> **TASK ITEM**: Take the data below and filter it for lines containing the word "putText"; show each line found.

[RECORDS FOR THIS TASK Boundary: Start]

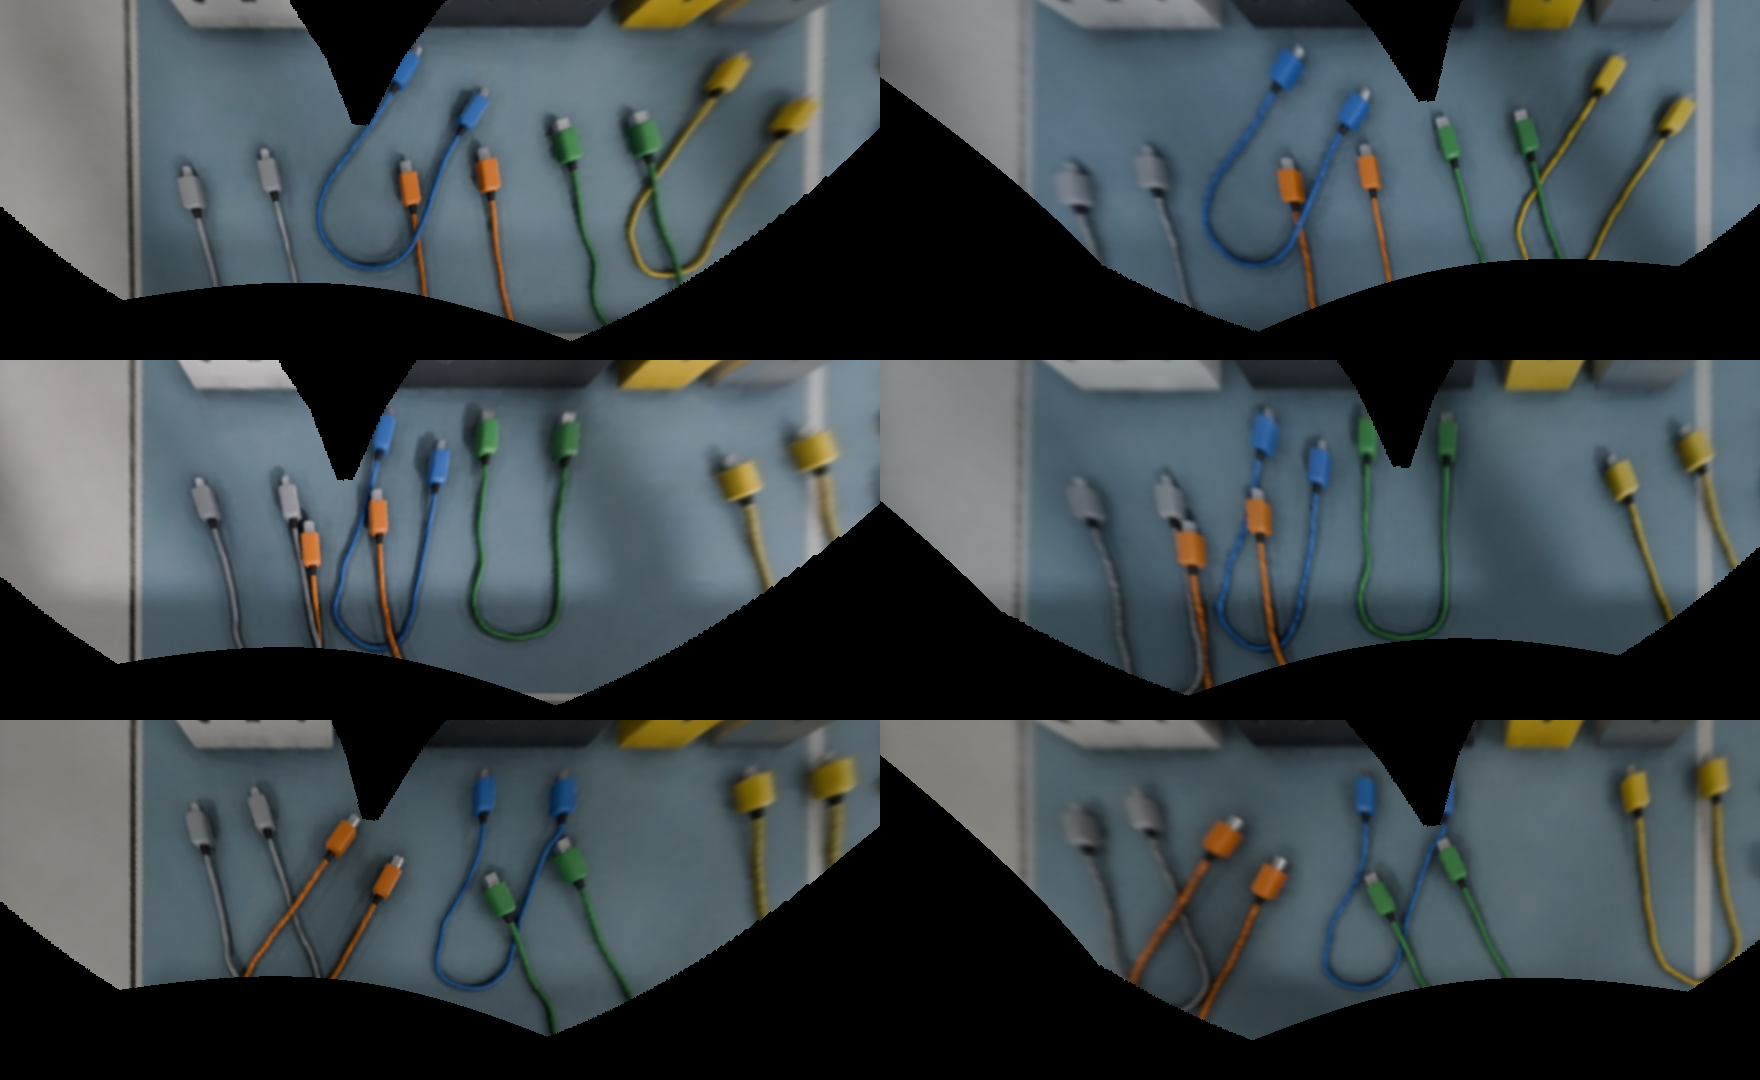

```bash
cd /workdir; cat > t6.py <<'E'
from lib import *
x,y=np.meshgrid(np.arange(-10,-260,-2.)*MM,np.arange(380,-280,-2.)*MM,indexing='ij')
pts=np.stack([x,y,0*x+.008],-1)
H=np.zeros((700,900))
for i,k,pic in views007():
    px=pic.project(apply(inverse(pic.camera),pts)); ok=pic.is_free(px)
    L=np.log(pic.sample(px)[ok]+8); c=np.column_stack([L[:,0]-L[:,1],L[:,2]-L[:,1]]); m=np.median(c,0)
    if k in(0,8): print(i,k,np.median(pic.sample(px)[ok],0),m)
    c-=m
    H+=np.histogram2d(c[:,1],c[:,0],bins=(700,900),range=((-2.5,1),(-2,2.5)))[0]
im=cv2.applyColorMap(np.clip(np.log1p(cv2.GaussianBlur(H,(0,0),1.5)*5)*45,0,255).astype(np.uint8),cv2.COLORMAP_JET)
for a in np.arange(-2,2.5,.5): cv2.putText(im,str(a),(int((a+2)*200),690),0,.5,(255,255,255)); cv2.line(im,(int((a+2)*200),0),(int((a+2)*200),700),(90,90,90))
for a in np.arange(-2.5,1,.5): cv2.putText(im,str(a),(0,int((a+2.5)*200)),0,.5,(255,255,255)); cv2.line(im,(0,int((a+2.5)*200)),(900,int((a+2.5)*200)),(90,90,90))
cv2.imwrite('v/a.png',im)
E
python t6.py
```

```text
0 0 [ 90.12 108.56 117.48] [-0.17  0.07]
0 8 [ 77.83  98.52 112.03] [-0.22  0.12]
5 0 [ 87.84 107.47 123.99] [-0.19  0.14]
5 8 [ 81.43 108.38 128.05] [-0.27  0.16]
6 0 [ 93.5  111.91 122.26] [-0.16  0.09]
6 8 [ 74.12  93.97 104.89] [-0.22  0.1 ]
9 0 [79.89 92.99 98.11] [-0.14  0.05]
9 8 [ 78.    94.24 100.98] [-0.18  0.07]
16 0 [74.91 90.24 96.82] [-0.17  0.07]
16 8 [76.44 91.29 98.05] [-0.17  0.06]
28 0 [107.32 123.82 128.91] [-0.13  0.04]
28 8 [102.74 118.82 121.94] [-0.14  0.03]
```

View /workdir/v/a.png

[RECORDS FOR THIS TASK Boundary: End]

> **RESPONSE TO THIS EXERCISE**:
for a in np.arange(-2,2.5,.5): cv2.putText(im,str(a),(int((a+2)*200),690),0,.5,(255,255,255)); cv2.line(im,(int((a+2)*200),0),(int((a+2)*200),700),(90,90,90))
for a in np.arange(-2.5,1,.5): cv2.putText(im,str(a),(0,int((a+2.5)*200)),0,.5,(255,255,255)); cv2.line(im,(0,int((a+2.5)*200)),(900,int((a+2.5)*200)),(90,90,90))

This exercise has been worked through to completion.